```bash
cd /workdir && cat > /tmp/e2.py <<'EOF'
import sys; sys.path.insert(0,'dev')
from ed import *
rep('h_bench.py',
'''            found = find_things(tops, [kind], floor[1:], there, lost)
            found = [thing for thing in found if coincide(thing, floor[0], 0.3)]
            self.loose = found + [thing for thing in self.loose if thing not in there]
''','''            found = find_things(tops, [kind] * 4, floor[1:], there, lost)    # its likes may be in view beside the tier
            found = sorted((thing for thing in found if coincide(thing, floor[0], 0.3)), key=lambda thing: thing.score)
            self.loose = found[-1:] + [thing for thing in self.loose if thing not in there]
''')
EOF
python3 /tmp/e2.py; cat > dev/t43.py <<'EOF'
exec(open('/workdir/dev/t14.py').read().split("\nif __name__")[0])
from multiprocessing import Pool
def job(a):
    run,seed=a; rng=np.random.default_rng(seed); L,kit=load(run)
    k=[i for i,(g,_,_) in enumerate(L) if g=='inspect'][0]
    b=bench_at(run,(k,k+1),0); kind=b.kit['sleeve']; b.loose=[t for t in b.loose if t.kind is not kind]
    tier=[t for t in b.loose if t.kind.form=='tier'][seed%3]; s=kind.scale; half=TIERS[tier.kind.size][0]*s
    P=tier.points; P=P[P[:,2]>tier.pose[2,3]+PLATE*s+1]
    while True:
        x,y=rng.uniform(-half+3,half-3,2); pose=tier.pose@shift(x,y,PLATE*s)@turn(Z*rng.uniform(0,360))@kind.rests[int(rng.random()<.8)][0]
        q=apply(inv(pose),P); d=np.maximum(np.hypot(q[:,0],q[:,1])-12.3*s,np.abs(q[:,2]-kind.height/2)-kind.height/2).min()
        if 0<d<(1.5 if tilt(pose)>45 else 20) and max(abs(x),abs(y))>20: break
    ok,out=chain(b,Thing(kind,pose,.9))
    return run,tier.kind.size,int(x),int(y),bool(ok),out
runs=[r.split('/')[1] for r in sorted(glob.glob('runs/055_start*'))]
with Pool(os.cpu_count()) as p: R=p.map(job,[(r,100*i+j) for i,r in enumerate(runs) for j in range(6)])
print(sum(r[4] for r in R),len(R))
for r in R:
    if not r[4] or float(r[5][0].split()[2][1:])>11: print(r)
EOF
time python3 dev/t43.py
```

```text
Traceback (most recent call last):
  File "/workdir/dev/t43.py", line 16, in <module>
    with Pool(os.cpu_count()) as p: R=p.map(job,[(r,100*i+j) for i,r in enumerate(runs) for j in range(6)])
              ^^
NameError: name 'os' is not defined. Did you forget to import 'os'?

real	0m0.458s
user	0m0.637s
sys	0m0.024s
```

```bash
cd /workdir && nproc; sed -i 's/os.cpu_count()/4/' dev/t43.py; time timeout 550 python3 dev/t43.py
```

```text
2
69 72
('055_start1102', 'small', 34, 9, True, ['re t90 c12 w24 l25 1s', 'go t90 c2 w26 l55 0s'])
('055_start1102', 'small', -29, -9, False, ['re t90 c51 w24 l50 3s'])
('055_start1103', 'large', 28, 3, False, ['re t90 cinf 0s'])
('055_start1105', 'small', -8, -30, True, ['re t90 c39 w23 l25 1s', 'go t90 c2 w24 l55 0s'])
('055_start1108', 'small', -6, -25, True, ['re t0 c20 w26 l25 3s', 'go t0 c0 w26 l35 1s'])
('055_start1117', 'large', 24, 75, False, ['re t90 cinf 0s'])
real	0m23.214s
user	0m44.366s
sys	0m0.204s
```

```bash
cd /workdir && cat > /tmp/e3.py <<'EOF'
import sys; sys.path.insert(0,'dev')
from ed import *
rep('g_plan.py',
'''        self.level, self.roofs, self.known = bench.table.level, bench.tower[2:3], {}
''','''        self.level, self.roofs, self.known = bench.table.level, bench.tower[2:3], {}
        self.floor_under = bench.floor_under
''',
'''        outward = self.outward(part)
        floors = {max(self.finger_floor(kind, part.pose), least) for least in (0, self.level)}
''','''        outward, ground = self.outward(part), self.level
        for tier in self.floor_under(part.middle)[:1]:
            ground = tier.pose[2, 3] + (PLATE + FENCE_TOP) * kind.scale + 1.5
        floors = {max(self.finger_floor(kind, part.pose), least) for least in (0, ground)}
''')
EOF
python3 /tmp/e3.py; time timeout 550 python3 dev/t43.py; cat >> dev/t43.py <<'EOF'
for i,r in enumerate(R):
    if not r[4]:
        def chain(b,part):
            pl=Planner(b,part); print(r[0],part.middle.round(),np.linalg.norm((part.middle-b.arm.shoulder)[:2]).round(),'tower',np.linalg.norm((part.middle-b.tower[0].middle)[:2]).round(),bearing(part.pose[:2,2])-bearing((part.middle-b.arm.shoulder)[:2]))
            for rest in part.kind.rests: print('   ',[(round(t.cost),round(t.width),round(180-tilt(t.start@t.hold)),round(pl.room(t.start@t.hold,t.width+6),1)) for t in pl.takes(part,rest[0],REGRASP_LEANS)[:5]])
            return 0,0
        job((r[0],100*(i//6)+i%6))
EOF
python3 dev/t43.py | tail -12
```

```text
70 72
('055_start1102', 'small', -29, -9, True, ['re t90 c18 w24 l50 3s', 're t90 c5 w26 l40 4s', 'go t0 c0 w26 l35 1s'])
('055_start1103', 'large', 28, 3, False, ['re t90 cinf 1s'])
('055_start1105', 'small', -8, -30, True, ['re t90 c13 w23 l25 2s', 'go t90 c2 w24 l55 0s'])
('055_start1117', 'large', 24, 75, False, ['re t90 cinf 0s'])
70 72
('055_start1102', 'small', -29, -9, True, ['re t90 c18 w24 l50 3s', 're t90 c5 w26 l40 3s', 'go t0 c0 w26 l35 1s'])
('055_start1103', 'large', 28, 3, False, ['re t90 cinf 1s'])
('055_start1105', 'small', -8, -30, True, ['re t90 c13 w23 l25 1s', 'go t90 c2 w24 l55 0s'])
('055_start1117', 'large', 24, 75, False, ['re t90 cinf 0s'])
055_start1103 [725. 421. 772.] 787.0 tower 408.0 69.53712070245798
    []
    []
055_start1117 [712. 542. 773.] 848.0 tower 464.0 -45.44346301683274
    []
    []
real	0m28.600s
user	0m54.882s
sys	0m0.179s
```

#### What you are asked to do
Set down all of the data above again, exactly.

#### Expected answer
```bash
cd /workdir && cat > /tmp/e2.py <<'EOF'
import sys; sys.path.insert(0,'dev')
from ed import *
rep('h_bench.py',
'''            found = find_things(tops, [kind], floor[1:], there, lost)
            found = [thing for thing in found if coincide(thing, floor[0], 0.3)]
            self.loose = found + [thing for thing in self.loose if thing not in there]
''','''            found = find_things(tops, [kind] * 4, floor[1:], there, lost)    # its likes may be in view beside the tier
            found = sorted((thing for thing in found if coincide(thing, floor[0], 0.3)), key=lambda thing: thing.score)
            self.loose = found[-1:] + [thing for thing in self.loose if thing not in there]
''')
EOF
python3 /tmp/e2.py; cat > dev/t43.py <<'EOF'
exec(open('/workdir/dev/t14.py').read().split("\nif __name__")[0])
from multiprocessing import Pool
def job(a):
    run,seed=a; rng=np.random.default_rng(seed); L,kit=load(run)
    k=[i for i,(g,_,_) in enumerate(L) if g=='inspect'][0]
    b=bench_at(run,(k,k+1),0); kind=b.kit['sleeve']; b.loose=[t for t in b.loose if t.kind is not kind]
    tier=[t for t in b.loose if t.kind.form=='tier'][seed%3]; s=kind.scale; half=TIERS[tier.kind.size][0]*s
    P=tier.points; P=P[P[:,2]>tier.pose[2,3]+PLATE*s+1]
    while True:
        x,y=rng.uniform(-half+3,half-3,2); pose=tier.pose@shift(x,y,PLATE*s)@turn(Z*rng.uniform(0,360))@kind.rests[int(rng.random()<.8)][0]
        q=apply(inv(pose),P); d=np.maximum(np.hypot(q[:,0],q[:,1])-12.3*s,np.abs(q[:,2]-kind.height/2)-kind.height/2).min()
        if 0<d<(1.5 if tilt(pose)>45 else 20) and max(abs(x),abs(y))>20: break
    ok,out=chain(b,Thing(kind,pose,.9))
    return run,tier.kind.size,int(x),int(y),bool(ok),out
runs=[r.split('/')[1] for r in sorted(glob.glob('runs/055_start*'))]
with Pool(os.cpu_count()) as p: R=p.map(job,[(r,100*i+j) for i,r in enumerate(runs) for j in range(6)])
print(sum(r[4] for r in R),len(R))
for r in R:
    if not r[4] or float(r[5][0].split()[2][1:])>11: print(r)
EOF
time python3 dev/t43.py
```

```text
Traceback (most recent call last):
  File "/workdir/dev/t43.py", line 16, in <module>
    with Pool(os.cpu_count()) as p: R=p.map(job,[(r,100*i+j) for i,r in enumerate(runs) for j in range(6)])
              ^^
NameError: name 'os' is not defined. Did you forget to import 'os'?

real	0m0.458s
user	0m0.637s
sys	0m0.024s
```

```bash
cd /workdir && nproc; sed -i 's/os.cpu_count()/4/' dev/t43.py; time timeout 550 python3 dev/t43.py
```

```text
2
69 72
('055_start1102', 'small', 34, 9, True, ['re t90 c12 w24 l25 1s', 'go t90 c2 w26 l55 0s'])
('055_start1102', 'small', -29, -9, False, ['re t90 c51 w24 l50 3s'])
('055_start1103', 'large', 28, 3, False, ['re t90 cinf 0s'])
('055_start1105', 'small', -8, -30, True, ['re t90 c39 w23 l25 1s', 'go t90 c2 w24 l55 0s'])
('055_start1108', 'small', -6, -25, True, ['re t0 c20 w26 l25 3s', 'go t0 c0 w26 l35 1s'])
('055_start1117', 'large', 24, 75, False, ['re t90 cinf 0s'])
real	0m23.214s
user	0m44.366s
sys	0m0.204s
```

```bash
cd /workdir && cat > /tmp/e3.py <<'EOF'
import sys; sys.path.insert(0,'dev')
from ed import *
rep('g_plan.py',
'''        self.level, self.roofs, self.known = bench.table.level, bench.tower[2:3], {}
''','''        self.level, self.roofs, self.known = bench.table.level, bench.tower[2:3], {}
        self.floor_under = bench.floor_under
''',
'''        outward = self.outward(part)
        floors = {max(self.finger_floor(kind, part.pose), least) for least in (0, self.level)}
''','''        outward, ground = self.outward(part), self.level
        for tier in self.floor_under(part.middle)[:1]:
            ground = tier.pose[2, 3] + (PLATE + FENCE_TOP) * kind.scale + 1.5
        floors = {max(self.finger_floor(kind, part.pose), least) for least in (0, ground)}
''')
EOF
python3 /tmp/e3.py; time timeout 550 python3 dev/t43.py; cat >> dev/t43.py <<'EOF'
for i,r in enumerate(R):
    if not r[4]:
        def chain(b,part):
            pl=Planner(b,part); print(r[0],part.middle.round(),np.linalg.norm((part.middle-b.arm.shoulder)[:2]).round(),'tower',np.linalg.norm((part.middle-b.tower[0].middle)[:2]).round(),bearing(part.pose[:2,2])-bearing((part.middle-b.arm.shoulder)[:2]))
            for rest in part.kind.rests: print('   ',[(round(t.cost),round(t.width),round(180-tilt(t.start@t.hold)),round(pl.room(t.start@t.hold,t.width+6),1)) for t in pl.takes(part,rest[0],REGRASP_LEANS)[:5]])
            return 0,0
        job((r[0],100*(i//6)+i%6))
EOF
python3 dev/t43.py | tail -12
```

```text
70 72
('055_start1102', 'small', -29, -9, True, ['re t90 c18 w24 l50 3s', 're t90 c5 w26 l40 4s', 'go t0 c0 w26 l35 1s'])
('055_start1103', 'large', 28, 3, False, ['re t90 cinf 1s'])
('055_start1105', 'small', -8, -30, True, ['re t90 c13 w23 l25 2s', 'go t90 c2 w24 l55 0s'])
('055_start1117', 'large', 24, 75, False, ['re t90 cinf 0s'])
70 72
('055_start1102', 'small', -29, -9, True, ['re t90 c18 w24 l50 3s', 're t90 c5 w26 l40 3s', 'go t0 c0 w26 l35 1s'])
('055_start1103', 'large', 28, 3, False, ['re t90 cinf 1s'])
('055_start1105', 'small', -8, -30, True, ['re t90 c13 w23 l25 1s', 'go t90 c2 w24 l55 0s'])
('055_start1117', 'large', 24, 75, False, ['re t90 cinf 0s'])
055_start1103 [725. 421. 772.] 787.0 tower 408.0 69.53712070245798
    []
    []
055_start1117 [712. 542. 773.] 848.0 tower 464.0 -45.44346301683274
    []
    []
real	0m28.600s
user	0m54.882s
sys	0m0.179s
```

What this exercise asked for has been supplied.